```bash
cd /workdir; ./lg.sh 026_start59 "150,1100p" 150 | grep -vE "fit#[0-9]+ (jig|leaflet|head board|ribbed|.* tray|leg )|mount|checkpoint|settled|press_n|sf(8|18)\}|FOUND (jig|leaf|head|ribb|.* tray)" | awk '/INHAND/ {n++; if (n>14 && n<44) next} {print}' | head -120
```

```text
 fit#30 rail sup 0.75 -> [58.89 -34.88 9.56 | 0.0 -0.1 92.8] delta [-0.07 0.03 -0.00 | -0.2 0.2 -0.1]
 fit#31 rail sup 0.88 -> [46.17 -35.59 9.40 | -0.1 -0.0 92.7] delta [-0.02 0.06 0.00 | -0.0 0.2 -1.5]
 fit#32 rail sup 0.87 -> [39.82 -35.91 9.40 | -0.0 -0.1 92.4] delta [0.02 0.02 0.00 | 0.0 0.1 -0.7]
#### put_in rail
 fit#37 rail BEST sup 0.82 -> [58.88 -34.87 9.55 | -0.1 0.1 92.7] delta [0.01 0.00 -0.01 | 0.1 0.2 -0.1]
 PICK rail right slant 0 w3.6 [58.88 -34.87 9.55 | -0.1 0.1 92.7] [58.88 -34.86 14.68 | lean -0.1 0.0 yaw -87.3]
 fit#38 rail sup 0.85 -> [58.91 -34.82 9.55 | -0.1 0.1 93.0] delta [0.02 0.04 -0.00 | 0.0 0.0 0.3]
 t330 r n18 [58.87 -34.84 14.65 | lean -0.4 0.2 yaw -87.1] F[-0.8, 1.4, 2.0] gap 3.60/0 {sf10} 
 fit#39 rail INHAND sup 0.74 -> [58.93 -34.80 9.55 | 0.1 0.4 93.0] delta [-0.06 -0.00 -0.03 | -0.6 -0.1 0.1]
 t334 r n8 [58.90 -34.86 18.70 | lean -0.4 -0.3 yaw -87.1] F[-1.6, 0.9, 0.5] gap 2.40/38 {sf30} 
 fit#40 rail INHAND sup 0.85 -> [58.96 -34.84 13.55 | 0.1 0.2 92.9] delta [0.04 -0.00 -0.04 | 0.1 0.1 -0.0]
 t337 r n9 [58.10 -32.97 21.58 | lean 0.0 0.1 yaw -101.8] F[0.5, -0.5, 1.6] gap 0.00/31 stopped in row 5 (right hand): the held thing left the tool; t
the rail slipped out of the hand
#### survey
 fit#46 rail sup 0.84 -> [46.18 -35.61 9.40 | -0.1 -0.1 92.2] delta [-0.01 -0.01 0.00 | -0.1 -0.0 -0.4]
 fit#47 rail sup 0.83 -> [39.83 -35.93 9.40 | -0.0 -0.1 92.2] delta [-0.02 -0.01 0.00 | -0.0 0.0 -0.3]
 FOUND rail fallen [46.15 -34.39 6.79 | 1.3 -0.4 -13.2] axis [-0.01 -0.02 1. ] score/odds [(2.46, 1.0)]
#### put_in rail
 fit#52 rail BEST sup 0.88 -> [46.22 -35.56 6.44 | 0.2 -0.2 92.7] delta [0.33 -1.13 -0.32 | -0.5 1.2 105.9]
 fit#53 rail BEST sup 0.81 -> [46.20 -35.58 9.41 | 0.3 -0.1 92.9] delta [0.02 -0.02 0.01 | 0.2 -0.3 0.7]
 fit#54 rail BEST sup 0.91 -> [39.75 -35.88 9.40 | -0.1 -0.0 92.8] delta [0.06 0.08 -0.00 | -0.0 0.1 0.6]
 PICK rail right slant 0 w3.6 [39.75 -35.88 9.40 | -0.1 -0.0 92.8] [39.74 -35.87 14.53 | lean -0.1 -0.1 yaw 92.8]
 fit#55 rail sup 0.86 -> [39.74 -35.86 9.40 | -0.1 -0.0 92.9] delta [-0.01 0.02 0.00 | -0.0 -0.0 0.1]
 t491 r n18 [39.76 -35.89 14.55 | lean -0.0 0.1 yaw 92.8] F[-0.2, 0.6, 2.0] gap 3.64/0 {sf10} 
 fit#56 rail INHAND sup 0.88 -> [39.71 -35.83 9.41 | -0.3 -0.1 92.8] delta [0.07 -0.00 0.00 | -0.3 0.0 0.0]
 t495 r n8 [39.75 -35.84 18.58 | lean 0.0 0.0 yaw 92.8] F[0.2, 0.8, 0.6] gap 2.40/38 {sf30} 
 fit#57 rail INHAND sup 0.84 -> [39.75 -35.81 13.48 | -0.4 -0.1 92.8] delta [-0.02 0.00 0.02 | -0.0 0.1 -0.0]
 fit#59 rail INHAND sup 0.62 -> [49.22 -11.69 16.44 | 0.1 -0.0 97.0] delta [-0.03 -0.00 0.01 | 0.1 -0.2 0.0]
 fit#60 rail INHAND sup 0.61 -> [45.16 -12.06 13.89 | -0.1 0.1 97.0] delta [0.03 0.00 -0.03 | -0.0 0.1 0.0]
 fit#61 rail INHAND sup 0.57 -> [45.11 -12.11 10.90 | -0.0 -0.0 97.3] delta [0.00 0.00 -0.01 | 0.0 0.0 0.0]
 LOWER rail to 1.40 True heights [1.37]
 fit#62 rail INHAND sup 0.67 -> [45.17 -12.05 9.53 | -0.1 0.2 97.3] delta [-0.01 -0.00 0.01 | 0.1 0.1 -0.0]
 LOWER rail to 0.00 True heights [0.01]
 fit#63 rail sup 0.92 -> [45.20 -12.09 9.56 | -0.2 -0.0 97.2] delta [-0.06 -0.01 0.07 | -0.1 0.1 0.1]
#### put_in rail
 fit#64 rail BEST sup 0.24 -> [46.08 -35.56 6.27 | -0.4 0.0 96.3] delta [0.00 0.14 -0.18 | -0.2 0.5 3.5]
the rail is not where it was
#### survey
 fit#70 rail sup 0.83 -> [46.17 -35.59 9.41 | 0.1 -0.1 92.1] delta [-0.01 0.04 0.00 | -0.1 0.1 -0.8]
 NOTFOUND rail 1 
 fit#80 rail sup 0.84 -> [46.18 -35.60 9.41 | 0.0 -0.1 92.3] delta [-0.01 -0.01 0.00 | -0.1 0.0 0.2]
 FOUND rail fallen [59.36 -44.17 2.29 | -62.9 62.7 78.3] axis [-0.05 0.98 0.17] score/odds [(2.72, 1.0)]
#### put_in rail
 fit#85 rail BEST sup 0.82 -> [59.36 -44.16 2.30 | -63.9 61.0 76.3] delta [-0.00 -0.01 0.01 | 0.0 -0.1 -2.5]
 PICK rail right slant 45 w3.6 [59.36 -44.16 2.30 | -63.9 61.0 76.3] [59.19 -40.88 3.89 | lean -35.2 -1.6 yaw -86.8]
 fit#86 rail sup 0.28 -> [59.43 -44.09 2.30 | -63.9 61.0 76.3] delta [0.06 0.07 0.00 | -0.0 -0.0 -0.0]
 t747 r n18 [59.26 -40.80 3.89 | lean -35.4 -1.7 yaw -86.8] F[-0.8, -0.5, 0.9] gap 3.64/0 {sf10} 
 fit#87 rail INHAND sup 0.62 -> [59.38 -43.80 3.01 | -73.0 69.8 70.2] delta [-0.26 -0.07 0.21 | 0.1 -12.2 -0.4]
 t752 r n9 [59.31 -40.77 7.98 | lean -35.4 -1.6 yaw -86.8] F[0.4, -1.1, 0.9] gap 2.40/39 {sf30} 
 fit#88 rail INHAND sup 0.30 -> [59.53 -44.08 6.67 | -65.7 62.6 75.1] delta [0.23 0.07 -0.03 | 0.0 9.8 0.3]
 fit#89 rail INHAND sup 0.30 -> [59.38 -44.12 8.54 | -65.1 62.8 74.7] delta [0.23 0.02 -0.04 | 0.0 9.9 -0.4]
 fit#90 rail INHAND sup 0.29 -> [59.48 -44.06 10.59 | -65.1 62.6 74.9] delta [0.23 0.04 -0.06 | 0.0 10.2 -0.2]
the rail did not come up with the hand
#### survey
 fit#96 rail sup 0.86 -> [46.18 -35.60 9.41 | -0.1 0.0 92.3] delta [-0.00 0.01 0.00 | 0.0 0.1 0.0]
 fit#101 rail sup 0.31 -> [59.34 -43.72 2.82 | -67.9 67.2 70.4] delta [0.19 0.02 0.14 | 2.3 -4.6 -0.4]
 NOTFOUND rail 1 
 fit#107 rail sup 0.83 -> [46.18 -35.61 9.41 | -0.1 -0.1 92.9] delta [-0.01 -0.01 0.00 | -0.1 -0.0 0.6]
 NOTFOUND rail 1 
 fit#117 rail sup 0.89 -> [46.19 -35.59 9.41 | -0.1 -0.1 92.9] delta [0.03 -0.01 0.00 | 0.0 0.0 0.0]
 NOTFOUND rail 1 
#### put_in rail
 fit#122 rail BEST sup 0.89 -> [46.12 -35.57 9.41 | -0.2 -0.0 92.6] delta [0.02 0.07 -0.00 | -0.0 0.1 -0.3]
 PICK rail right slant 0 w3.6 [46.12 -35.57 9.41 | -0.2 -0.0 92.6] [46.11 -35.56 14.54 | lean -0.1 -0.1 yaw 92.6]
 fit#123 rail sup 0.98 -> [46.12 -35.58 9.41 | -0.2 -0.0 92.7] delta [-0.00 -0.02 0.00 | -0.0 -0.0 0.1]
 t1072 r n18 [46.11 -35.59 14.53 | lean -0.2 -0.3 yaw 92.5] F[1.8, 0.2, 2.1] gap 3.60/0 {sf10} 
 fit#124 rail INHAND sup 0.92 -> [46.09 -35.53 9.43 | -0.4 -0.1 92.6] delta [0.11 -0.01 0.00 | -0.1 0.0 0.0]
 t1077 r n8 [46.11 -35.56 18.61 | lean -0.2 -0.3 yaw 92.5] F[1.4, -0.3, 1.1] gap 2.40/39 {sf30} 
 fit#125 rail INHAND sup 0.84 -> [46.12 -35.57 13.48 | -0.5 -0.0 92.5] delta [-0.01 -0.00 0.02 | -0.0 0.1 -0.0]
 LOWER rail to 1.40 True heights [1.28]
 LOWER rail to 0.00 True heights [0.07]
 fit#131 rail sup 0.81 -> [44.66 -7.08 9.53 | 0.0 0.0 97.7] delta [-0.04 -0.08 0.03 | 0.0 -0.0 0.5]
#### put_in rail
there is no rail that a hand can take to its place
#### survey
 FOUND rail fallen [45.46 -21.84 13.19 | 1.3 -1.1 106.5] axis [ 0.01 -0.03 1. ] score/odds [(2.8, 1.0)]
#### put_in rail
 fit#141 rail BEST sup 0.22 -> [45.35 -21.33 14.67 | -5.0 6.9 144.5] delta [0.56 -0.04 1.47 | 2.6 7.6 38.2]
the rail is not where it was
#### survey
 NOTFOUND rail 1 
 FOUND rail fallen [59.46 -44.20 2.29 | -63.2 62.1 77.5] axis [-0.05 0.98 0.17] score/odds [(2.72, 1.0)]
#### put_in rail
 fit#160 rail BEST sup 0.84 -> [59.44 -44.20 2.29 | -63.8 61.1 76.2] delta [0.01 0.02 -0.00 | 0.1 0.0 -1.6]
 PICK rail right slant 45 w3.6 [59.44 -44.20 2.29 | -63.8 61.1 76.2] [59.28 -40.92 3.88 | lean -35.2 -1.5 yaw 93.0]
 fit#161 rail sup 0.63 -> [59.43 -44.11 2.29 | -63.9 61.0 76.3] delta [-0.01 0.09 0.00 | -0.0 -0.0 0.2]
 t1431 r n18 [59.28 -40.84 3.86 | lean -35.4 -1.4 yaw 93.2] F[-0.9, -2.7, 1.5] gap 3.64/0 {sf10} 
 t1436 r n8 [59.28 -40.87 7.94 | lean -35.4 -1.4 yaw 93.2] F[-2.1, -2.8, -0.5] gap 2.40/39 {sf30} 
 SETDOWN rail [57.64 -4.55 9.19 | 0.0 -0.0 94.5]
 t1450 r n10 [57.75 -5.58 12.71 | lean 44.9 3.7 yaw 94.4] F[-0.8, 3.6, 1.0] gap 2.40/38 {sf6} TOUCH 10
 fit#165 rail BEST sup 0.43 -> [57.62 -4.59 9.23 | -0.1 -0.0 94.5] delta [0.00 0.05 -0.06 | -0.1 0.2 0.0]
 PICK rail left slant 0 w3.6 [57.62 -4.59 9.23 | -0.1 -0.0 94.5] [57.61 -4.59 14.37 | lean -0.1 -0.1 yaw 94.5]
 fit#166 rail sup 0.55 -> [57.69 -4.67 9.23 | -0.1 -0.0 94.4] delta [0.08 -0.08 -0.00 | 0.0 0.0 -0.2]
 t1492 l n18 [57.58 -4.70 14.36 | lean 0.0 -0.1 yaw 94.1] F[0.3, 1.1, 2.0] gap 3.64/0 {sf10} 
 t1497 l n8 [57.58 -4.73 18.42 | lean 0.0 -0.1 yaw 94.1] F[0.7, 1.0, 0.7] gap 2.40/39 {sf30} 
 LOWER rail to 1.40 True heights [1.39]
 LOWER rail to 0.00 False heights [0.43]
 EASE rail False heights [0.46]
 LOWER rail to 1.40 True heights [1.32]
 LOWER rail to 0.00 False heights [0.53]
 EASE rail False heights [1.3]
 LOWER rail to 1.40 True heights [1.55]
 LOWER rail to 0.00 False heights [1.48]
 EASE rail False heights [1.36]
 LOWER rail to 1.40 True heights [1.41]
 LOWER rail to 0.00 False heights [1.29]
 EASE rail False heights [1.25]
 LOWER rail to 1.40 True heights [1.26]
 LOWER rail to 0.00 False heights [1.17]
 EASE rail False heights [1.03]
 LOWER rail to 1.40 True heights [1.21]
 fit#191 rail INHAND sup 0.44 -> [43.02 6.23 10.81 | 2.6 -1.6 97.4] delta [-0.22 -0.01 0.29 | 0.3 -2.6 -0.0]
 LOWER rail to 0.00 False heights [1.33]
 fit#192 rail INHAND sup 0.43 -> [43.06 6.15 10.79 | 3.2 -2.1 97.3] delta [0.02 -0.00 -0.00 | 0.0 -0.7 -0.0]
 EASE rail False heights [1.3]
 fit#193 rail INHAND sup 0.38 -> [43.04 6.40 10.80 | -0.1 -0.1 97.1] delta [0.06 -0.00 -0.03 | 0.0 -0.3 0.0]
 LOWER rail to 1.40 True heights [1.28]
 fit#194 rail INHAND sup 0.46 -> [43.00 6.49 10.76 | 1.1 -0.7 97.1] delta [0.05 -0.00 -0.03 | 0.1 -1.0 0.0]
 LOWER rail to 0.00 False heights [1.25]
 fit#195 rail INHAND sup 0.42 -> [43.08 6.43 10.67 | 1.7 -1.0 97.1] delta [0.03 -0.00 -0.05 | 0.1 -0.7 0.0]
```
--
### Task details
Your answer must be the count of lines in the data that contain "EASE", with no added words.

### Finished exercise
6